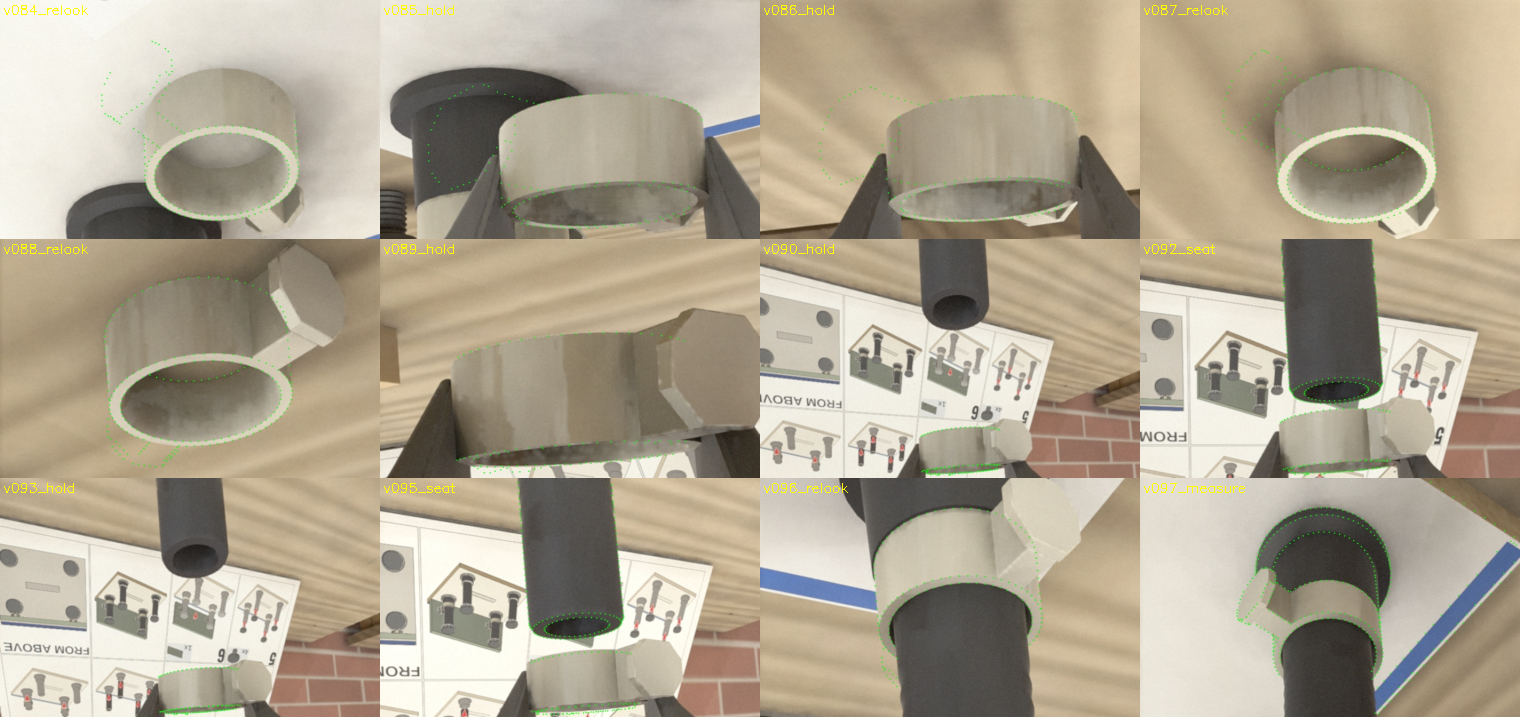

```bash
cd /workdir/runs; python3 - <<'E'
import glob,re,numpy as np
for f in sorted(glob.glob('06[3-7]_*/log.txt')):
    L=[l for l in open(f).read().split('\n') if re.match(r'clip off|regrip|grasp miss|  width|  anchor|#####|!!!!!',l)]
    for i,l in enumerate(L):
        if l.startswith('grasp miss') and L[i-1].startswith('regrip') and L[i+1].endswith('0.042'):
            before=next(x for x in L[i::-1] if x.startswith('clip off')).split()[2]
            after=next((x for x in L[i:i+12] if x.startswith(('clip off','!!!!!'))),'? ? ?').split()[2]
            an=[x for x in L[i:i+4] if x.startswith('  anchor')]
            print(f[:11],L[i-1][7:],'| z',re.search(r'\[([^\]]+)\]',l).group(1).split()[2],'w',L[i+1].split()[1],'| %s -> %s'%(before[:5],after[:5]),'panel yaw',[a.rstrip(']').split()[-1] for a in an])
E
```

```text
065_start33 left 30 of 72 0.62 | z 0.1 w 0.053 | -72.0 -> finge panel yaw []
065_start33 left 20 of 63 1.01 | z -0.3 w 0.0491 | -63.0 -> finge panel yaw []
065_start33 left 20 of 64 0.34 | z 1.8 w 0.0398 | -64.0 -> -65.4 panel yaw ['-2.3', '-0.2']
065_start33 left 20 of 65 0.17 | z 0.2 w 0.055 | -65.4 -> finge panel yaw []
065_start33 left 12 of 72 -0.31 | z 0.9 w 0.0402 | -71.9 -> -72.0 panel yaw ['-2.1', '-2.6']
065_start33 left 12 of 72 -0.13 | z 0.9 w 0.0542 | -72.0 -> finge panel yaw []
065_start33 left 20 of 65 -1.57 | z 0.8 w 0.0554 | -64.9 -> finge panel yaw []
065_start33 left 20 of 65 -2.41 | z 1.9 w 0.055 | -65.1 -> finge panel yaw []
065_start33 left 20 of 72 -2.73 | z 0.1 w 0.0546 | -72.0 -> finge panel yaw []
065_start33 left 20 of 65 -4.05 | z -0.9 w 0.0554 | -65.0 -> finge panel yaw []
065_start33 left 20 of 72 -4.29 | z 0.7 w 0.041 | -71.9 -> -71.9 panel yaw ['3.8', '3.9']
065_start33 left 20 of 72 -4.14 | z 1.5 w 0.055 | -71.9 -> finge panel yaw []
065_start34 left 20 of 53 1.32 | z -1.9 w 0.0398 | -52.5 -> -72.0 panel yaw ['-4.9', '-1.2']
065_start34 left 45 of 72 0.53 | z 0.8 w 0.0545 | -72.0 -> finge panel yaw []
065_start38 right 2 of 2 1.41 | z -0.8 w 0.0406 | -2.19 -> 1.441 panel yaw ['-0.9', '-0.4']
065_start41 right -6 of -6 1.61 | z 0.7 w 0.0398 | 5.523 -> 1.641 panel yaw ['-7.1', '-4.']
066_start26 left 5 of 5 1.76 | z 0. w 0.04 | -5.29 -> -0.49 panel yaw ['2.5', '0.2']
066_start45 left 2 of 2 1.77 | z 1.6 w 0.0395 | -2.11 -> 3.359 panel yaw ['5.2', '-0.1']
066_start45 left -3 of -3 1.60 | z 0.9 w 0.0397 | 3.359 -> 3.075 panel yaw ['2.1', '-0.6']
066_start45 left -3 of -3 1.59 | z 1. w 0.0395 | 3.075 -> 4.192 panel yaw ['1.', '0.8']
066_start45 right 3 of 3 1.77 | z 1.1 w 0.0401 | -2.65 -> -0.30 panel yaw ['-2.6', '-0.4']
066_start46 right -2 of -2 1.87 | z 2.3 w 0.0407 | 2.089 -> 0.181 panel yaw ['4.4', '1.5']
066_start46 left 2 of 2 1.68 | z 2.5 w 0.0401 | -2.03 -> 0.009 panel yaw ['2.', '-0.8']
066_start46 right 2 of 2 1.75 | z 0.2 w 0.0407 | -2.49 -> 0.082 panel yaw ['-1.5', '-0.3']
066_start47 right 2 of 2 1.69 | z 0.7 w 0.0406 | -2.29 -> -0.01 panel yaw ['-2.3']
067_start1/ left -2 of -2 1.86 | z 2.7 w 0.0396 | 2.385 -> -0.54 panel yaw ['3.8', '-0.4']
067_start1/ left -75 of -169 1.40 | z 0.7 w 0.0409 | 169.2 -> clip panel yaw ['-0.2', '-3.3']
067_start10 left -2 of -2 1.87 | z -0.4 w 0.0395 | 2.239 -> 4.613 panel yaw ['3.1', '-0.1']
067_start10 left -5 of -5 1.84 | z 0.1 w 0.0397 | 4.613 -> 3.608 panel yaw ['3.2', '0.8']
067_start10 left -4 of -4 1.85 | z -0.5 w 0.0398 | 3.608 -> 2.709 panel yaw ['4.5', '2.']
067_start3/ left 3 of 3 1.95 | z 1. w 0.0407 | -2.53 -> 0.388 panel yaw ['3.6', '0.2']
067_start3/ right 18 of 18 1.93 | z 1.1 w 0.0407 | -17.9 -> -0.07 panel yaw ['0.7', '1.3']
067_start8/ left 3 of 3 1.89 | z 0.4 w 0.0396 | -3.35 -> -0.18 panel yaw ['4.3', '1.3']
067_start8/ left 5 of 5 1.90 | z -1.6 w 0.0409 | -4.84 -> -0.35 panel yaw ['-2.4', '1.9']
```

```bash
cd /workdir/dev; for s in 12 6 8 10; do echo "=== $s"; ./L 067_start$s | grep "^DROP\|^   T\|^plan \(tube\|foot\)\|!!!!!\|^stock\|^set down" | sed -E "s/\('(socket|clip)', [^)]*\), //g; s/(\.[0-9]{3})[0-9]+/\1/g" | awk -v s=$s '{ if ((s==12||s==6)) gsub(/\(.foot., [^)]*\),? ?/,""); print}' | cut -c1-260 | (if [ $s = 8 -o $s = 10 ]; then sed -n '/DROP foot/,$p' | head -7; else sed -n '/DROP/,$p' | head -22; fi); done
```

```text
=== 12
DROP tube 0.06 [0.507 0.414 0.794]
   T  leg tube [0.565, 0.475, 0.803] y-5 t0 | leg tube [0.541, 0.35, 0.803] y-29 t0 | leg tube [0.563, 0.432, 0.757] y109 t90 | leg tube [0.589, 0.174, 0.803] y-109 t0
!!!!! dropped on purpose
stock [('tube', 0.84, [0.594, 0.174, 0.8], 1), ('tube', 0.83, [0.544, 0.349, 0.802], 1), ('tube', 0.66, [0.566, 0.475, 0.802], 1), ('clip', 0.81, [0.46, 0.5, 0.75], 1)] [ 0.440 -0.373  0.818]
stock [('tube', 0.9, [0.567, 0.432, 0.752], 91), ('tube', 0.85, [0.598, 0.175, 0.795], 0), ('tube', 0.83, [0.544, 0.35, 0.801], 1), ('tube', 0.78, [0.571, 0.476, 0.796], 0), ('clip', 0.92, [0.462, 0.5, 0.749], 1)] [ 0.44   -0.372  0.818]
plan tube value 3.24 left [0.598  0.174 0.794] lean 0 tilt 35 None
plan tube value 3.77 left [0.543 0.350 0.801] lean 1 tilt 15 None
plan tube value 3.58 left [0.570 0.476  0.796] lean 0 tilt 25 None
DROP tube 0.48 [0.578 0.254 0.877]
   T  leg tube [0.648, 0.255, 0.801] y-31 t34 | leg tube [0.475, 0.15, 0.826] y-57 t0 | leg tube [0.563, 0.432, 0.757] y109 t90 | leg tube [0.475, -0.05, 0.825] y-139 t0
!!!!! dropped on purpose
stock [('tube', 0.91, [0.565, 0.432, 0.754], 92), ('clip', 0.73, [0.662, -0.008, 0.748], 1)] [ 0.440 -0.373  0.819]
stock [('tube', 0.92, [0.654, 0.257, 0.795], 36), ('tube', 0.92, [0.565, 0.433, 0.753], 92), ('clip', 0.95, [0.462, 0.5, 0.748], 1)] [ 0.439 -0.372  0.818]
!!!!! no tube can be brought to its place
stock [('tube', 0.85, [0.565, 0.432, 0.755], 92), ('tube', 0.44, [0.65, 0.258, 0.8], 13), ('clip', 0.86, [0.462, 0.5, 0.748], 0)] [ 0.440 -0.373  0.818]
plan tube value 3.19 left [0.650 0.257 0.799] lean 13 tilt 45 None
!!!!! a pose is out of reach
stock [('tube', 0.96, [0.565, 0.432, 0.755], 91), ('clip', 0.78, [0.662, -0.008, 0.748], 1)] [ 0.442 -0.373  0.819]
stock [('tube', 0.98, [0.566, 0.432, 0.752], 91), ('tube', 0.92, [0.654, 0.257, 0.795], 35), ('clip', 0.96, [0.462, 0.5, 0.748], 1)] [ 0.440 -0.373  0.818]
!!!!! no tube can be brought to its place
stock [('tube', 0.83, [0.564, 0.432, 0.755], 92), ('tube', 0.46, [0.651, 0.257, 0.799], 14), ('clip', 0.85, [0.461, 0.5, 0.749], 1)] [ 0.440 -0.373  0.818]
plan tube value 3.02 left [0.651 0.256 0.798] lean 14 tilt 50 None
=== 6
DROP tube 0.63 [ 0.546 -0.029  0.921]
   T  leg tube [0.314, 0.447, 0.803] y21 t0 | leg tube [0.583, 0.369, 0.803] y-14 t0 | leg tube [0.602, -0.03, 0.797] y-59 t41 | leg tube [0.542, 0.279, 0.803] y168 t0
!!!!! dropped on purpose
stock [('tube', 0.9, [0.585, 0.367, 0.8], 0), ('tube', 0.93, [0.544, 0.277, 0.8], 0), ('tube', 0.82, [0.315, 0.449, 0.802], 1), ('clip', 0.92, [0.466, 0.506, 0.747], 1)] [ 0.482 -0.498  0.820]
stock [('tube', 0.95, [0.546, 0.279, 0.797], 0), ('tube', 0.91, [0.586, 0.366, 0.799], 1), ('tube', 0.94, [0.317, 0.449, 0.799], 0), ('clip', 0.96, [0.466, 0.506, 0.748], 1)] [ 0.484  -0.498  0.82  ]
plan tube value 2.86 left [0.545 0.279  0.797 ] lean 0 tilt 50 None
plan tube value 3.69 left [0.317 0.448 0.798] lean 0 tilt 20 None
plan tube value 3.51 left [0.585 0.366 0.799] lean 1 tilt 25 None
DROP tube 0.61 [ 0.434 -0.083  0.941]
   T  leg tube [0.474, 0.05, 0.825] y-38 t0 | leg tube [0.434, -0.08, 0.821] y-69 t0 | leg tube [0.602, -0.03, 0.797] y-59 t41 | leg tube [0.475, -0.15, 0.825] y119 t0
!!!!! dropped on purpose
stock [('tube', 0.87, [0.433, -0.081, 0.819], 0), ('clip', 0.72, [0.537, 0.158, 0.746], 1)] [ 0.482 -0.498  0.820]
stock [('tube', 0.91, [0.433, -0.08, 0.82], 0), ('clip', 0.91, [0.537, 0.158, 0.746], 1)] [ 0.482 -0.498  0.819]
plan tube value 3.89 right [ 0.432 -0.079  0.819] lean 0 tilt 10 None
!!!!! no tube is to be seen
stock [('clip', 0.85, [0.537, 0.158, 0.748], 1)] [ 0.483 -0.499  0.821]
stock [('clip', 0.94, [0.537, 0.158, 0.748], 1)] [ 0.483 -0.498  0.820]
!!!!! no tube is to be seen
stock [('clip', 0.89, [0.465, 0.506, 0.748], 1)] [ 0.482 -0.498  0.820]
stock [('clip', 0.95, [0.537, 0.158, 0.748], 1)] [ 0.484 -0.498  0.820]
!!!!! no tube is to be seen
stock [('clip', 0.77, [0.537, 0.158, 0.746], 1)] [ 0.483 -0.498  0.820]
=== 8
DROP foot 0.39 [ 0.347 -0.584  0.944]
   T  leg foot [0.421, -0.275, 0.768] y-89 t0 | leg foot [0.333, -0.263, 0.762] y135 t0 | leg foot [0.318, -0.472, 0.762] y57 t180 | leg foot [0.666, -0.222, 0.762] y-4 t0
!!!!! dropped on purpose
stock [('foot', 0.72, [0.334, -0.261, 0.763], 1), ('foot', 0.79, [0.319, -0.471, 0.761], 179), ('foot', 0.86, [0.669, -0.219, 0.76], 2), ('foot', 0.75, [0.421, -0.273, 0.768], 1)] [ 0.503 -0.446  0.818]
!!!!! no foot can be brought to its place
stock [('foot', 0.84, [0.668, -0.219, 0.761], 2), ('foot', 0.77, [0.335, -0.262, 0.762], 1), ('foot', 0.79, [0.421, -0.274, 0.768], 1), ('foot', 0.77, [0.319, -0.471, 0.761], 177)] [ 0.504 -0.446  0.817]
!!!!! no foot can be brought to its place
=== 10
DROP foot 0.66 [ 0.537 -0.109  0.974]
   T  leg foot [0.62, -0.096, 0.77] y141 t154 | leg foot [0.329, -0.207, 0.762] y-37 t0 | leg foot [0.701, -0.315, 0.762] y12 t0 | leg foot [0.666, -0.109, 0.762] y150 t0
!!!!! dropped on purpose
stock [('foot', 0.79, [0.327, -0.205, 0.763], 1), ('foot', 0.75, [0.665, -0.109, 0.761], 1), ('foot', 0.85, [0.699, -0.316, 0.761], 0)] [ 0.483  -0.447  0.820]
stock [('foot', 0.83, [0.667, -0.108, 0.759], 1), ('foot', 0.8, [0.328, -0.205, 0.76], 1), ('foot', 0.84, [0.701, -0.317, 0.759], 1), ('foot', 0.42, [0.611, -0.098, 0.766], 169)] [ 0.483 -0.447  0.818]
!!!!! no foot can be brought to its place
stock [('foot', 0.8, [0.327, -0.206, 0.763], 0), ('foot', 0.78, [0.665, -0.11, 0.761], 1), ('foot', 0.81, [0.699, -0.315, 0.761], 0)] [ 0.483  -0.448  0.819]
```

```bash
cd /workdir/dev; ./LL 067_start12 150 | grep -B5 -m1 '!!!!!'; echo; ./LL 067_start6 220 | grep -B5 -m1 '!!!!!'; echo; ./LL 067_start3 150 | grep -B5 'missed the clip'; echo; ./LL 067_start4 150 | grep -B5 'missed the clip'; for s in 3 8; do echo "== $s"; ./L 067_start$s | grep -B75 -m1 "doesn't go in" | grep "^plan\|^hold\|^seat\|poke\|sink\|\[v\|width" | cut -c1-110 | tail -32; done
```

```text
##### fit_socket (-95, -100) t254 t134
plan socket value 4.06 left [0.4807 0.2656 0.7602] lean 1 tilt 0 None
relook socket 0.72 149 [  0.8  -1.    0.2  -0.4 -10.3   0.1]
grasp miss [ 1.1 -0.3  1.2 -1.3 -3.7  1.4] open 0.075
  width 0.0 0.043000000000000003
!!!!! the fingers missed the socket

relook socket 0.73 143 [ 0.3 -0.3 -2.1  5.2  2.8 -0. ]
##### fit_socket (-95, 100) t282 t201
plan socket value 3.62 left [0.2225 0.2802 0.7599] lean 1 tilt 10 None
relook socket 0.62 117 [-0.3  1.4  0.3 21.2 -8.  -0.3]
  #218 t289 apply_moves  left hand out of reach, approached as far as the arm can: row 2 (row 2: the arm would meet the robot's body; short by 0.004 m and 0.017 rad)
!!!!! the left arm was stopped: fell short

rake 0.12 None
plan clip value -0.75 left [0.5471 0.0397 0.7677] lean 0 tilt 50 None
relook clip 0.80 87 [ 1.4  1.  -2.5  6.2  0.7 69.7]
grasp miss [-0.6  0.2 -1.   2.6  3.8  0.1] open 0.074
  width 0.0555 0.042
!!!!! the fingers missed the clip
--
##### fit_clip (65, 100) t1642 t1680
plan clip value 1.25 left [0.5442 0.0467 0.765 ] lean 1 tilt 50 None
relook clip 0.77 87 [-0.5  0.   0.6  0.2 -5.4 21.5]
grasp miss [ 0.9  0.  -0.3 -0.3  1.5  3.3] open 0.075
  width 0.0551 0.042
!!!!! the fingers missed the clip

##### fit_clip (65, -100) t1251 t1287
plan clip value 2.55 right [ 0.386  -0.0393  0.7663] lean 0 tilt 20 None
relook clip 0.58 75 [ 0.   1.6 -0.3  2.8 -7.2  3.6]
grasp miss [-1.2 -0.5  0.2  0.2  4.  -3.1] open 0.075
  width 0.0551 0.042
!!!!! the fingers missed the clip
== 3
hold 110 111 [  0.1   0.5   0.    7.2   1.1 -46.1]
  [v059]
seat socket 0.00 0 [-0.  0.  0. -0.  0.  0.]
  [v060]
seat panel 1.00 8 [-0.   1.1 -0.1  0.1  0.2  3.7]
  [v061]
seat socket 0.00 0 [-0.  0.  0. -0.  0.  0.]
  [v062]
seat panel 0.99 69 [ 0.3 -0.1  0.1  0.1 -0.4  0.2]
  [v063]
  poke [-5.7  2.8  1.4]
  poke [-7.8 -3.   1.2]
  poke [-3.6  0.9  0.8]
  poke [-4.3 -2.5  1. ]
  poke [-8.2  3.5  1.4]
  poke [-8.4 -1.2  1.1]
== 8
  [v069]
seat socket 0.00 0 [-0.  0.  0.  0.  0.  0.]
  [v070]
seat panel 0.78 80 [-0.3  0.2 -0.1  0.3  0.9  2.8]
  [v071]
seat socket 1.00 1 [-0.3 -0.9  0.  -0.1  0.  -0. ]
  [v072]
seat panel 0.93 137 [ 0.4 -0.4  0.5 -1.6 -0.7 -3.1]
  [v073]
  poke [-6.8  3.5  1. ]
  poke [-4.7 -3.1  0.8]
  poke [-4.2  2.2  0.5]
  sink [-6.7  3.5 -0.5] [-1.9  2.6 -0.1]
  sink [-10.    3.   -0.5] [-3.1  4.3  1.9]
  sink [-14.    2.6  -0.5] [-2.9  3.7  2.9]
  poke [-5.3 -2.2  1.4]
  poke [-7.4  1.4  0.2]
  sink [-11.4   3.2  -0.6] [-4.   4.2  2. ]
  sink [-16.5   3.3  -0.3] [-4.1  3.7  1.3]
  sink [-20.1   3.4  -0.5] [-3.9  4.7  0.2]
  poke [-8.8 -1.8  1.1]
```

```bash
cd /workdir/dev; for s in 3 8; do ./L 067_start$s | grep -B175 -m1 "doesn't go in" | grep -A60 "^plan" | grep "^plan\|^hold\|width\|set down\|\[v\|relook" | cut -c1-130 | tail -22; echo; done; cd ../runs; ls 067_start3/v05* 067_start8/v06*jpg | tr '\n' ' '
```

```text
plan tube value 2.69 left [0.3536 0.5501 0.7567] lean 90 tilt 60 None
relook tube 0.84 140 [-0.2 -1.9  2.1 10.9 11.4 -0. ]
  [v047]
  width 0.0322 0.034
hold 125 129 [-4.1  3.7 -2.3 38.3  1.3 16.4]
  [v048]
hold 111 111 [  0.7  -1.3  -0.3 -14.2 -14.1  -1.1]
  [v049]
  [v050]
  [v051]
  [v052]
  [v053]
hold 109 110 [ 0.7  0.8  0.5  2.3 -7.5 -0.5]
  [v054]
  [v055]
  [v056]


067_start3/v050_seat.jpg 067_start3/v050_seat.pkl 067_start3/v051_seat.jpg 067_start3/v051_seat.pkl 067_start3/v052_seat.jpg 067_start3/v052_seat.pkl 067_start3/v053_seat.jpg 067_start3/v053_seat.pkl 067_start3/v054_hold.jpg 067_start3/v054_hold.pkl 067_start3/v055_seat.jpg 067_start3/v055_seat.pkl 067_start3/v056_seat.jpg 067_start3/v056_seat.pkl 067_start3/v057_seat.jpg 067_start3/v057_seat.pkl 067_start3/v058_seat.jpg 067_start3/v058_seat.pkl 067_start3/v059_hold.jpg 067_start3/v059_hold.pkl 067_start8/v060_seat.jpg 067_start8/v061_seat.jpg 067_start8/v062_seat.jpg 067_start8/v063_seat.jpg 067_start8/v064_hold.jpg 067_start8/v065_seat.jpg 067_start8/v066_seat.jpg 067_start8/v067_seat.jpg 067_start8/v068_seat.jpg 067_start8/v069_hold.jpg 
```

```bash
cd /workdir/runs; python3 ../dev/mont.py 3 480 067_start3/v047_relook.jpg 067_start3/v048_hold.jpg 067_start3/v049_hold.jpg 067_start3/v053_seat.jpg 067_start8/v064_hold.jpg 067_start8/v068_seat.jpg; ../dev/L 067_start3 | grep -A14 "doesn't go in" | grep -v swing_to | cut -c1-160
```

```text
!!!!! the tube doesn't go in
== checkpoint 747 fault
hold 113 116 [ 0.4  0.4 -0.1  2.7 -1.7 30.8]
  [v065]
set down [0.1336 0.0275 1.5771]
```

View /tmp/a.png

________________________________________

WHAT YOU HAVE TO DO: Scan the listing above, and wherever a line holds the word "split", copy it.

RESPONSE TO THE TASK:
    L=[l for l in open(f).read().split('\n') if re.match(r'clip off|regrip|grasp miss|  width|  anchor|#####|!!!!!',l)]
            before=next(x for x in L[i::-1] if x.startswith('clip off')).split()[2]
            after=next((x for x in L[i:i+12] if x.startswith(('clip off','!!!!!'))),'? ? ?').split()[2]
            print(f[:11],L[i-1][7:],'| z',re.search(r'\[([^\]]+)\]',l).group(1).split()[2],'w',L[i+1].split()[1],'| %s -> %s'%(before[:5],after[:5]),'panel yaw',[a.rstrip(']').split()[-1] for a in an])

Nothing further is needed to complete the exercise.